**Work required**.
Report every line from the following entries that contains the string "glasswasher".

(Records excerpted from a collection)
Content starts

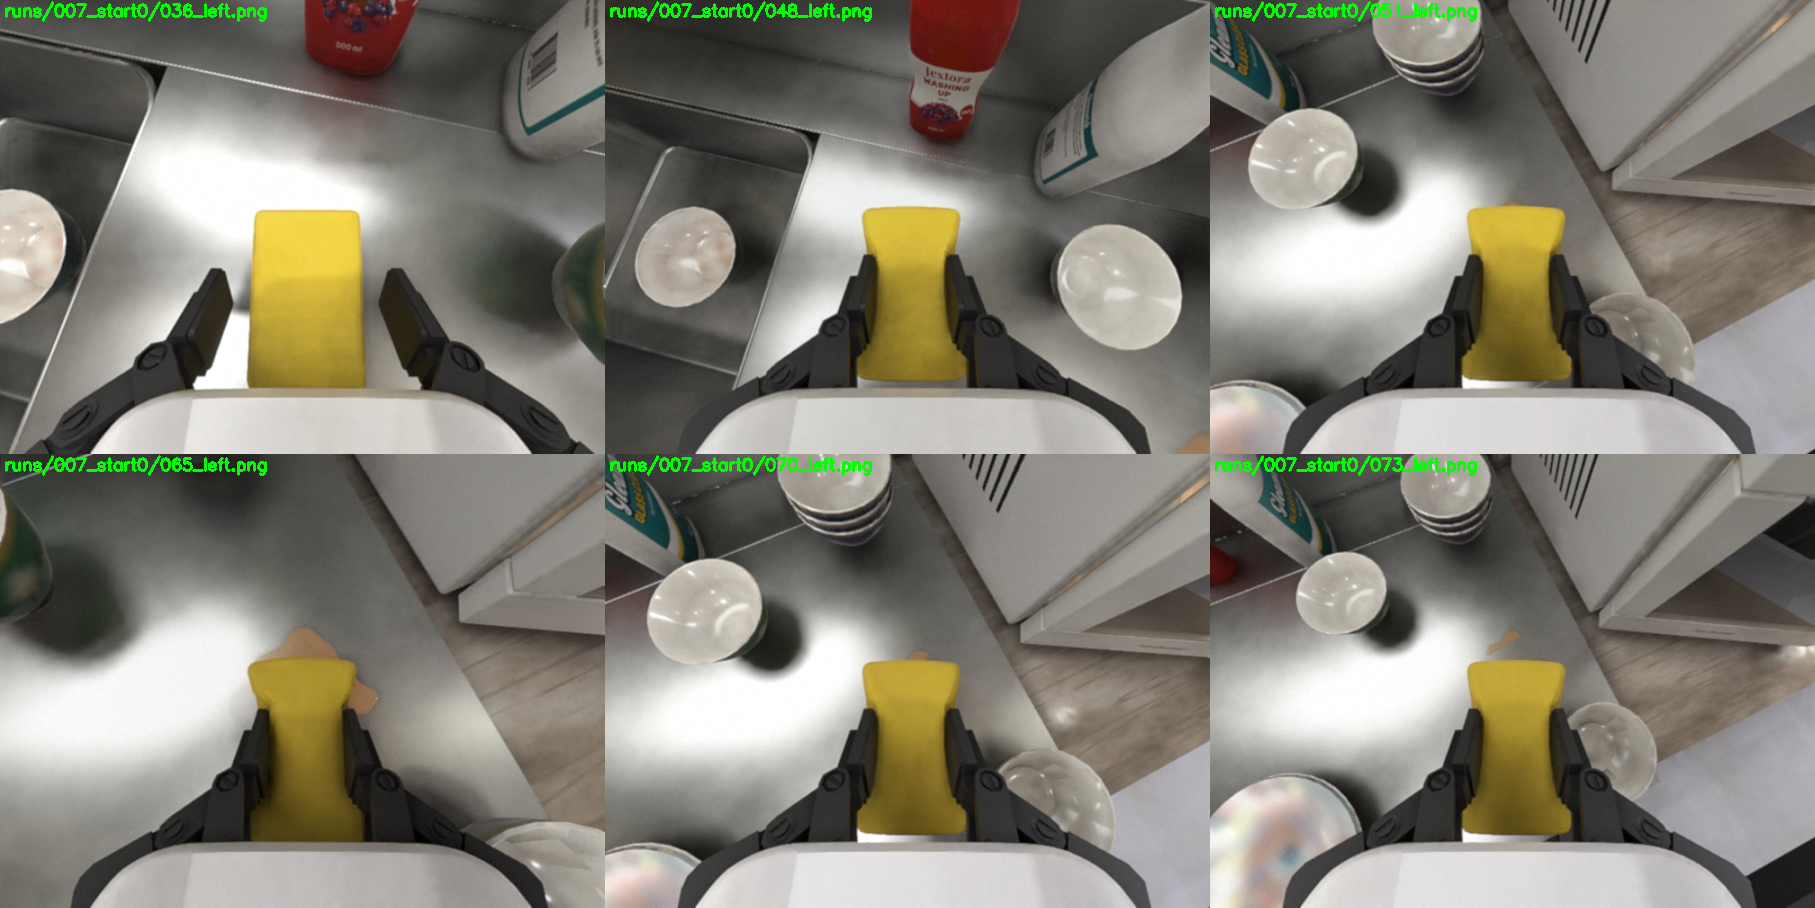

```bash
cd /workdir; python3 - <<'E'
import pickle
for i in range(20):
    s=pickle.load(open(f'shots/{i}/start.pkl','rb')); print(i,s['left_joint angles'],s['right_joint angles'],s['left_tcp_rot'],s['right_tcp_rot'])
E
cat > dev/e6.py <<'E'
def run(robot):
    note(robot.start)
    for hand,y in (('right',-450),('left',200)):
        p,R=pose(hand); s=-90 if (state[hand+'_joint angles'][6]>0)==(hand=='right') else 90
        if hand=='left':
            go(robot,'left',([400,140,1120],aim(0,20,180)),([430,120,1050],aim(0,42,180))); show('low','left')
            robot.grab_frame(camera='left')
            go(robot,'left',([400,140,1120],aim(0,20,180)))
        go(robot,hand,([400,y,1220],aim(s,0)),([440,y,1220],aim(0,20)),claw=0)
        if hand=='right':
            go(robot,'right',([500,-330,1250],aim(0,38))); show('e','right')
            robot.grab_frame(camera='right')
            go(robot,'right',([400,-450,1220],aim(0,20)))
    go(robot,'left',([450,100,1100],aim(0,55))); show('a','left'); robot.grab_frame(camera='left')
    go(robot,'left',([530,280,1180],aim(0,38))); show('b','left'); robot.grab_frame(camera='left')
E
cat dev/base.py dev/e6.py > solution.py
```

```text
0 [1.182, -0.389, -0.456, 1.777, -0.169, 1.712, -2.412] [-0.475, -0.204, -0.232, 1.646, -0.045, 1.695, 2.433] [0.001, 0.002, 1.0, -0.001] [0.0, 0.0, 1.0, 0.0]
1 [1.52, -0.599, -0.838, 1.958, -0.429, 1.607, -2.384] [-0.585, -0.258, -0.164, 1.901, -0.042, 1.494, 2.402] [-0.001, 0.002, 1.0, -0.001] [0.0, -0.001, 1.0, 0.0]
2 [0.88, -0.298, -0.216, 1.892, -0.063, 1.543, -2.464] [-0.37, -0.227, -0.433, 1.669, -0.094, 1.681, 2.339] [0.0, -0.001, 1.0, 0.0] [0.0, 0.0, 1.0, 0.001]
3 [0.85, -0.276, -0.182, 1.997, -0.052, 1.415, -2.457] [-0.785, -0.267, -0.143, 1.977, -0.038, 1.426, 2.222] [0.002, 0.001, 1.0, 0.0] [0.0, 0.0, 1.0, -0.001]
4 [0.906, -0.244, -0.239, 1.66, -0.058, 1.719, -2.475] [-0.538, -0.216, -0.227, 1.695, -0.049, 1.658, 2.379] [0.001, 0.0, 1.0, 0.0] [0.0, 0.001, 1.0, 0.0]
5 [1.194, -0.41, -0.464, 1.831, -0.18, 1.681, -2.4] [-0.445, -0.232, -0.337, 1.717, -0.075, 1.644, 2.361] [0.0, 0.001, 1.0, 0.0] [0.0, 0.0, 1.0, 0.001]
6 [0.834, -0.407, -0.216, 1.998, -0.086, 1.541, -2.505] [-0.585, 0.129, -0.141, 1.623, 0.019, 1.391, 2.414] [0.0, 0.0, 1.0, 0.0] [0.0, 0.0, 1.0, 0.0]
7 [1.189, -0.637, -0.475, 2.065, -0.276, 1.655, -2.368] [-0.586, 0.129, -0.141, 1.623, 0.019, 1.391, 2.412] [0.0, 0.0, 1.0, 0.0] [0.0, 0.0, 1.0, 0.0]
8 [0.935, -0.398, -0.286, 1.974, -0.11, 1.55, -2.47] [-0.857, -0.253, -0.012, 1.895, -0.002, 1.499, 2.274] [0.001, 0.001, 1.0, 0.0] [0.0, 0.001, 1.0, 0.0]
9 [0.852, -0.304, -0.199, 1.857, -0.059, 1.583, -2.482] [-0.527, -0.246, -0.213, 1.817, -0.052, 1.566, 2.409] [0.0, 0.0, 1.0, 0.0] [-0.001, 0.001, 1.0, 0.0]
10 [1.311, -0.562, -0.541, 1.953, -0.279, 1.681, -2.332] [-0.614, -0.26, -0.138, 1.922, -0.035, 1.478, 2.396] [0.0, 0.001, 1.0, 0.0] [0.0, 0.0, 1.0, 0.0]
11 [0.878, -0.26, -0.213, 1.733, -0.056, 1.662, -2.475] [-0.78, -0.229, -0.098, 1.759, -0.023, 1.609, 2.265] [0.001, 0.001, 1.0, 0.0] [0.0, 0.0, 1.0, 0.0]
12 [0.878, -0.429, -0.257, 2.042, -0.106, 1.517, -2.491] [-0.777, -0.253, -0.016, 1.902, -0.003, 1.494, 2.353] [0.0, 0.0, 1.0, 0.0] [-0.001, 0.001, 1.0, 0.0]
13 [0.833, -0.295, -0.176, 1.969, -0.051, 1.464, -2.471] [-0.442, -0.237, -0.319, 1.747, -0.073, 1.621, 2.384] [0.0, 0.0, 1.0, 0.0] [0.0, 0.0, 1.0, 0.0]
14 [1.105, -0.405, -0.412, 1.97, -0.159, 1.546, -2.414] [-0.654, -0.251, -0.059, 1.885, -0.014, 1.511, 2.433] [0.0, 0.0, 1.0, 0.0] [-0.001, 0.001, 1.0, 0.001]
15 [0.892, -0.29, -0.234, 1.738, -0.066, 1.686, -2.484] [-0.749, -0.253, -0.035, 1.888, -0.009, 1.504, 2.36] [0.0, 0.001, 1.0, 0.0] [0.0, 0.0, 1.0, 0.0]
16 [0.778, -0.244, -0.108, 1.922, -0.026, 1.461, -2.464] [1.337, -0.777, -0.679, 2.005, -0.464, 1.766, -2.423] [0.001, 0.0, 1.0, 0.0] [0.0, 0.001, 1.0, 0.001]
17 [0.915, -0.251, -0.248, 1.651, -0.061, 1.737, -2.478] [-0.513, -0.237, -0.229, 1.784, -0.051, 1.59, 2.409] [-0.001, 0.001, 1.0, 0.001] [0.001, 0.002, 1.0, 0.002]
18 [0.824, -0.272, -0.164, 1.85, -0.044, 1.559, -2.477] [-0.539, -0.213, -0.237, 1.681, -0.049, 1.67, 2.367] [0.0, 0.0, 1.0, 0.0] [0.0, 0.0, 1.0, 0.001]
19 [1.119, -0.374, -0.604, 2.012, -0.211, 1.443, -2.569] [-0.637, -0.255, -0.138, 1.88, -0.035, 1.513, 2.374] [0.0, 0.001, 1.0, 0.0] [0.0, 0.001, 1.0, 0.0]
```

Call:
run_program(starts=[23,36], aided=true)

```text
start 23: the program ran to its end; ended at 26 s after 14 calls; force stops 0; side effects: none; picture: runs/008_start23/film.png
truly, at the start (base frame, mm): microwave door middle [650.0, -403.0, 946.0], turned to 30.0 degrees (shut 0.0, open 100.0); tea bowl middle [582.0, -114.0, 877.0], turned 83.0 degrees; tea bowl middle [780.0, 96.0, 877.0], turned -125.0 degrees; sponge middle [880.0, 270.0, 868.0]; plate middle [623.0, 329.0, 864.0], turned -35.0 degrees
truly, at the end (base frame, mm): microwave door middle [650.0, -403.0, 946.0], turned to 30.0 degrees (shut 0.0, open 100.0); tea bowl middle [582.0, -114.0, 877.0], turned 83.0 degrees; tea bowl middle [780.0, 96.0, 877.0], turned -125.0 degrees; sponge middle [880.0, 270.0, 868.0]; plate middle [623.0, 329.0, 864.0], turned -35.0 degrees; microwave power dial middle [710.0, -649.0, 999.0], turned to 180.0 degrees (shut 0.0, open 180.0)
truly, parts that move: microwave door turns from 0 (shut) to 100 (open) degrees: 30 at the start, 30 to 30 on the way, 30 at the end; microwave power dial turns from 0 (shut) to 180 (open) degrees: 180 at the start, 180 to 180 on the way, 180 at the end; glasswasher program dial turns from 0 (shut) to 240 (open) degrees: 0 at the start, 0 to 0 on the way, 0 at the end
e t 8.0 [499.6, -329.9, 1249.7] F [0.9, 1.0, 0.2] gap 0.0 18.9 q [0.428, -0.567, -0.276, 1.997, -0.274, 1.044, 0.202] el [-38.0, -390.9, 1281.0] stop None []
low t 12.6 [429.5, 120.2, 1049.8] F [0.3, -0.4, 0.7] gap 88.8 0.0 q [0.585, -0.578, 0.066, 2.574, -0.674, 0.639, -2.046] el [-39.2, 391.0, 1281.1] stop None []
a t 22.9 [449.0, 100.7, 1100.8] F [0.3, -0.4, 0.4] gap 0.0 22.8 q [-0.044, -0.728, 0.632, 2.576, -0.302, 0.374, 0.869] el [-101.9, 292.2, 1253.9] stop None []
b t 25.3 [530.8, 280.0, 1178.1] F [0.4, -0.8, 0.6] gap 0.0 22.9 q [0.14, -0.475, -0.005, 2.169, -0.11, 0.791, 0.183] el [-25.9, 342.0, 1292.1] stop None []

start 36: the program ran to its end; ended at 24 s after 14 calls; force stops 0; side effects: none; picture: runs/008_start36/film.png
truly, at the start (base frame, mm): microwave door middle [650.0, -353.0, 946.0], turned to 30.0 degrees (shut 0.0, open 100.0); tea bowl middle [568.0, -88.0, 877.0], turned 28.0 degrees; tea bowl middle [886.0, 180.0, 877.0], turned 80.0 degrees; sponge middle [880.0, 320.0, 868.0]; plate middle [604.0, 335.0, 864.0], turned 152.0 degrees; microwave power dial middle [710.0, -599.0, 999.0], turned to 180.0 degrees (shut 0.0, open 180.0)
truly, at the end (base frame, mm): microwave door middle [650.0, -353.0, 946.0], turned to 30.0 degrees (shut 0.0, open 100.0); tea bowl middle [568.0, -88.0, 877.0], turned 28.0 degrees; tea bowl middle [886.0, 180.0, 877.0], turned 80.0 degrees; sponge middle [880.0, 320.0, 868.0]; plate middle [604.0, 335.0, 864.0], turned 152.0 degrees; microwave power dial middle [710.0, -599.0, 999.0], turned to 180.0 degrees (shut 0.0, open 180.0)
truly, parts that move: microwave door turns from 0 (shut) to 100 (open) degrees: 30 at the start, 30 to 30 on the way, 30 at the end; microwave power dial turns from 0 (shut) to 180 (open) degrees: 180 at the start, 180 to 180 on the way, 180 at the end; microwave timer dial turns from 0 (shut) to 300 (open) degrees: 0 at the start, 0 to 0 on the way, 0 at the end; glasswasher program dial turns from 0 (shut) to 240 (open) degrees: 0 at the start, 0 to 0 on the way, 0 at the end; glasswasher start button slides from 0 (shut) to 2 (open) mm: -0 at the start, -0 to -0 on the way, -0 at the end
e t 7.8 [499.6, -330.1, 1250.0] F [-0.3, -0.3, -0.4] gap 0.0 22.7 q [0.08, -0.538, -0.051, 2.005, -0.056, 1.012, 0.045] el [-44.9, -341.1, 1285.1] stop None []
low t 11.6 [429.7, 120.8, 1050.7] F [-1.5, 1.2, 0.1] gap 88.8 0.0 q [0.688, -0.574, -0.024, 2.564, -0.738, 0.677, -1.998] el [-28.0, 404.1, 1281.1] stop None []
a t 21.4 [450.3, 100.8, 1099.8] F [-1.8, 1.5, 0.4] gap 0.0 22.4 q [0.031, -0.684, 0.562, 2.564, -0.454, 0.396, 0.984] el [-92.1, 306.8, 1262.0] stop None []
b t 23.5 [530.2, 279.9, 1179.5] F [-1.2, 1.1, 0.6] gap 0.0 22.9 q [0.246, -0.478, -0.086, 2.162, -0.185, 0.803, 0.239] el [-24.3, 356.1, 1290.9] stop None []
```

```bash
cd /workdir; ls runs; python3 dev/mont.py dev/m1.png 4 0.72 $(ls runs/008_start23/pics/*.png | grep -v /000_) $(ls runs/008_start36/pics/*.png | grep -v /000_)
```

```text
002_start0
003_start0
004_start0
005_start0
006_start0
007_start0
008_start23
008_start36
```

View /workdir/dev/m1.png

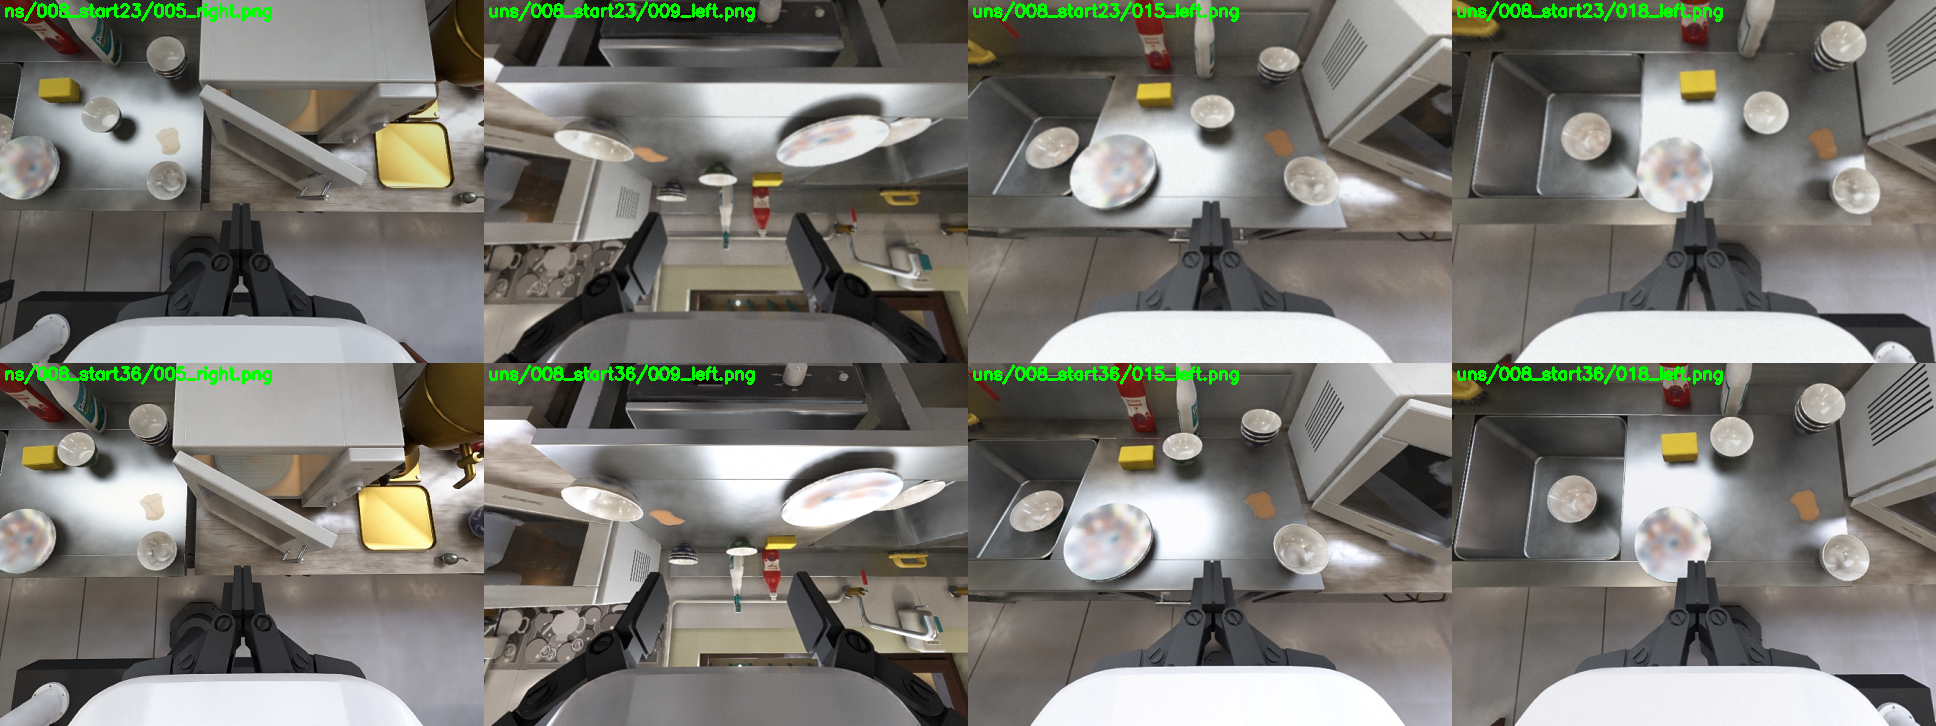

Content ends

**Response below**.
truly, parts that move: microwave door turns from 0 (shut) to 100 (open) degrees: 30 at the start, 30 to 30 on the way, 30 at the end; microwave power dial turns from 0 (shut) to 180 (open) degrees: 180 at the start, 180 to 180 on the way, 180 at the end; glasswasher program dial turns from 0 (shut) to 240 (open) degrees: 0 at the start, 0 to 0 on the way, 0 at the end
truly, parts that move: microwave door turns from 0 (shut) to 100 (open) degrees: 30 at the start, 30 to 30 on the way, 30 at the end; microwave power dial turns from 0 (shut) to 180 (open) degrees: 180 at the start, 180 to 180 on the way, 180 at the end; microwave timer dial turns from 0 (shut) to 300 (open) degrees: 0 at the start, 0 to 0 on the way, 0 at the end; glasswasher program dial turns from 0 (shut) to 240 (open) degrees: 0 at the start, 0 to 0 on the way, 0 at the end; glasswasher start button slides from 0 (shut) to 2 (open) mm: -0 at the start, -0 to -0 on the way, -0 at the end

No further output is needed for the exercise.